You're reading: ZIK TV employee quits, alleges channel biased in favor of Poroshenko

The de facto owner of ZIK television channel Petro Dyminskyi has an agreement on “information cooperation” with incumbent President Petro Poroshenko, according to journalist Oleksiy Bratushchak, who quit the channel on Feb. 28 due to alleged bias at the channel.

“This became known to me from various sources: Dyminskyi agreed with Poroshenko’s people about informational cooperation. Dyminskyi himself openly told this to people who visited him abroad,” Bratushchak wrote in his blog on Ukrainska Pravda.

According to Bratushchak, ZIK cooperates with the Presidential Administration of Poroshenko, which results in bias, censorship and news manipulation on the channel.

In a comment to Detector Media news website, Volodymyr Horkovenko, a manager at the Head Department for Information Policy of the Presidential Administration, said he personally doesn’t have any influence on ZIK TV channel, and doesn’t know about any “censor” in the administration.

The Kyiv Post could not reach Svyatoslav Tsegolko, the press secretary of the president, by phone.

ZIK TV channel has denied Bratushchak’s accusations.

“ZIK TV channel denies the allegations of ‘close cooperation’ with the Presidential Administration that came after the broadcast of the program Vox Populi with the deputy head of the National Security and Defense Council Oleh Hladkovskiy,” ZIK said in a statement.

In the broadcast ZIK refers to, Hladkovskiy, a top ally of Poroshenko, answers questions about an investigation by television show Nashi Groshi, in which Hladkovskiy’s son Ihor is accused of playing a leading role in a scheme that embezzled millions of dollars from state defense enterprises.

However, there was no journalist in charge of vetting the questions – they were asked by “callers from the audience.”

Bratushchak claimed that that “interview” was “an absolute manipulation.”

In another ZIK “interview,” Serhiy Semochko, first deputy head of the Foreign Intelligence Service appointed by Poroshenko, talked about Bihus.info investigation about him having acquired expensive real estate in the past four years, his family having Russian passports and frequently visiting Crimea illegally annexed by Russia in 2014.

The “interview” looks like a staged monologue of Semochko, dramatized with music and sharp editing. Semochko is forceful in his statements, while the journalist doesn’t ask tough and original questions.

Bratushchak said he first started seeing signs of Poroshenko’s involvement with the channel in August-September 2018. Then, close Poroshenko allies and public supporters started to make appearances on the channel, which they previously ignored due to instructions from Presidential Administration, Bratushchak said.

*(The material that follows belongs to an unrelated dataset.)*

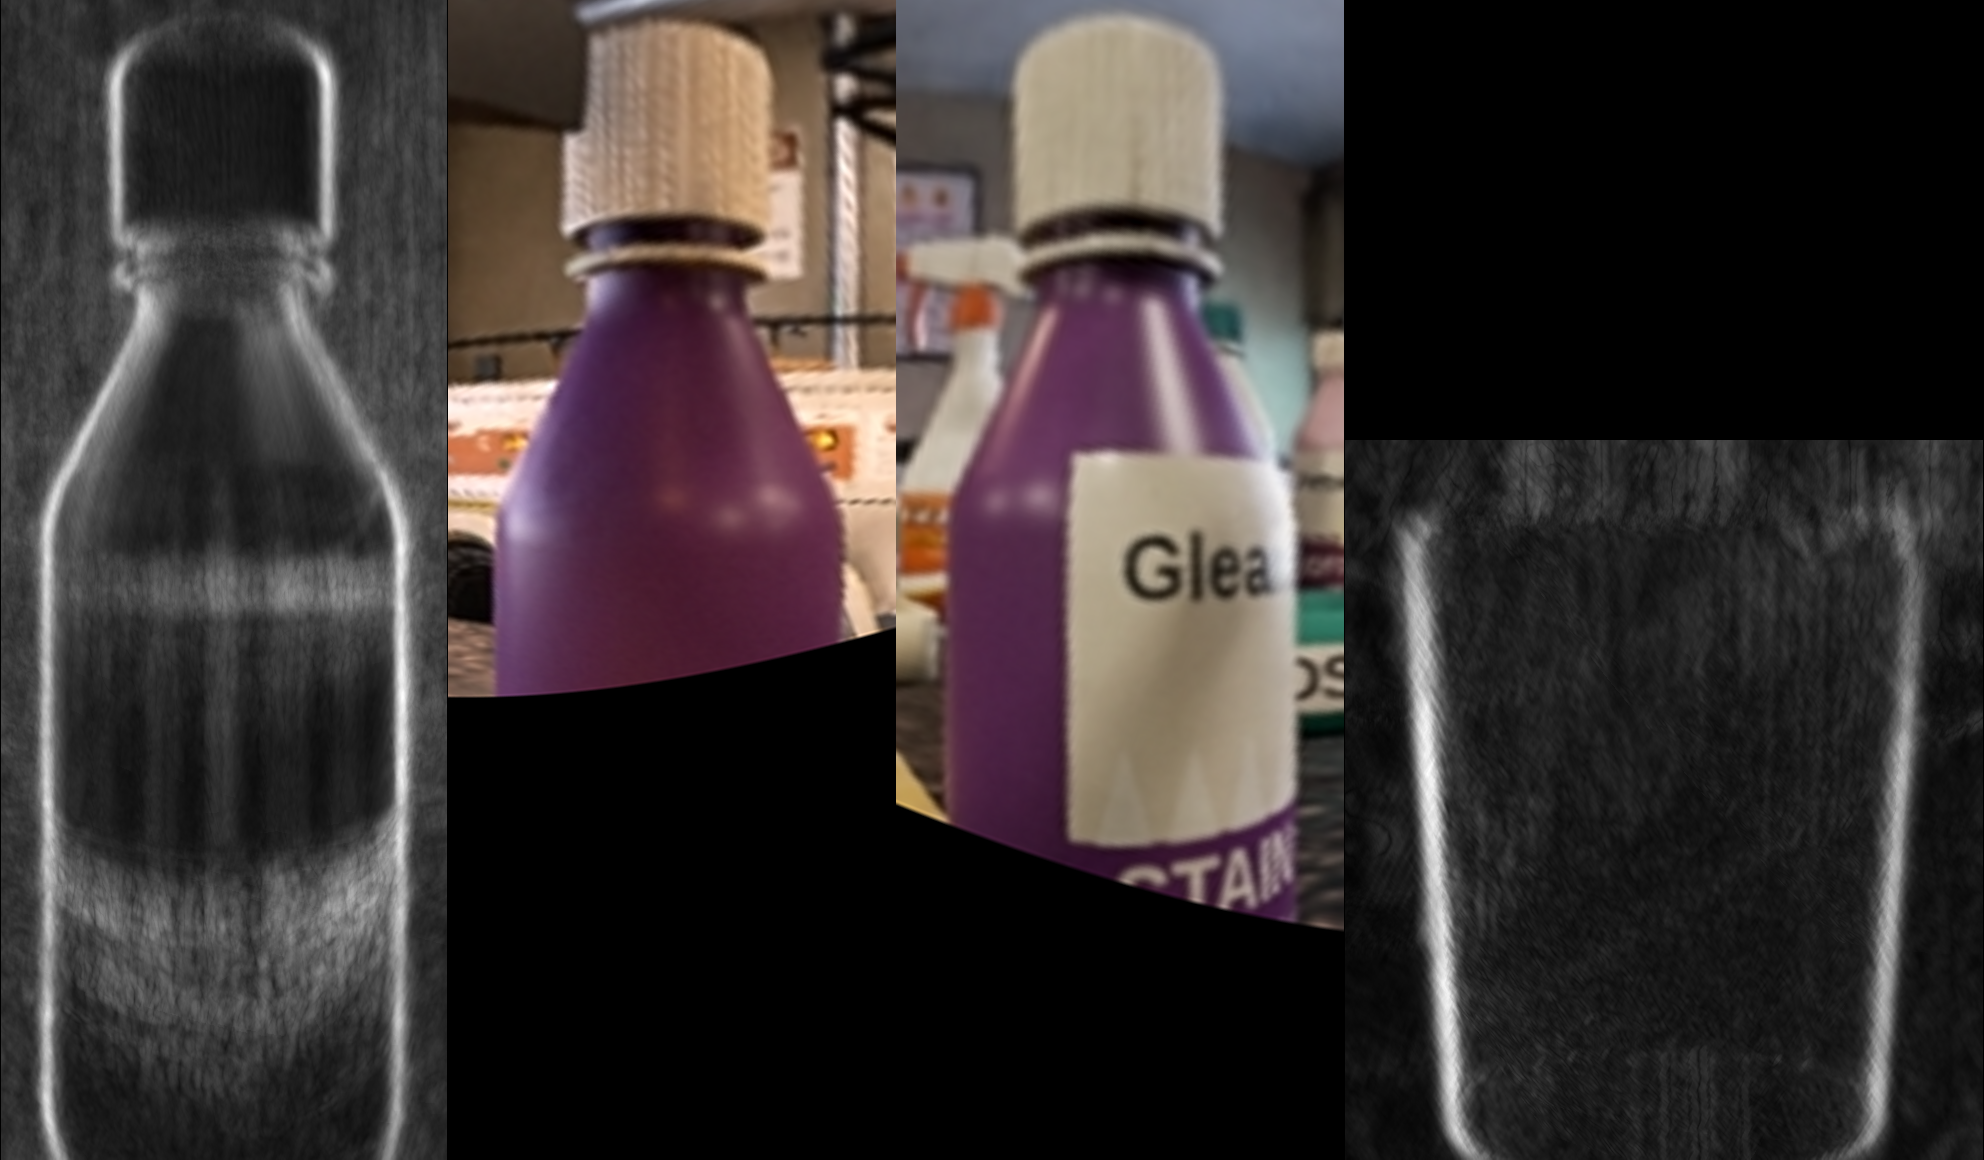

The channel then increased positive coverage of Poroshenko, and stopped any harsh criticism of the president. With the start of the presidential election campaign, the channel has started censoring stories about other candidates and negative stories about Poroshenko, Bratushchak claimed.

Journalists have quit ZIK before. In July 2017 two journalists have left the investigative journalism department of the channel due to the “lost fight” for editorial independence. One of them is Daryna Shevchenko, a former journalist of the Kyiv Post.

ZIK television channel as part of ZIK media holding is owned by the wife and daughters of Petro Dyminskyi. Dyminskyi co-owns the Karpaty football club and Continuum, a group of companies that holds the chain of WOG gas stations.

Since Aug. 22, 2017 Dyminskyi lives in an unknown location outside of Ukraine. He is a suspected of committing a fatal car accident that killed a 31-year old woman on Aug. 18, 2017. This is despite the fact that Dyminskyi’s bodyguard took the blame for the accident.

On Dec. 15, 2017 ZIK has reported that Dyminskyi was pressured on behalf of the Presidential Administration to “transfer control over the channel for 3 years.” The management of the channel said that this was the reason why Dyminskyi was issued a suspicion for committing the car accident and threatened with international search warrant.

The majority of Ukrainian media are unprofitable and sponsored by oligarchs financial, industrial or political groups, with only a small segment of the industry trying to survive or become self-sustaining through advertising and subscription revenues alone.

Consequently, the lack of resources leaves many outlets at the mercy of their owners, who often dictate coverage and disregard the principle of editorial independence.

Despite these dire circumstances for journalists, President Poroshenko has said that Ukraine has an “unprecedented level of freedom of speech.” He himself owns TV channel 5, which he said he will sell – an election promise in 2014. However, he refused to sell the channel soon after he was elected president.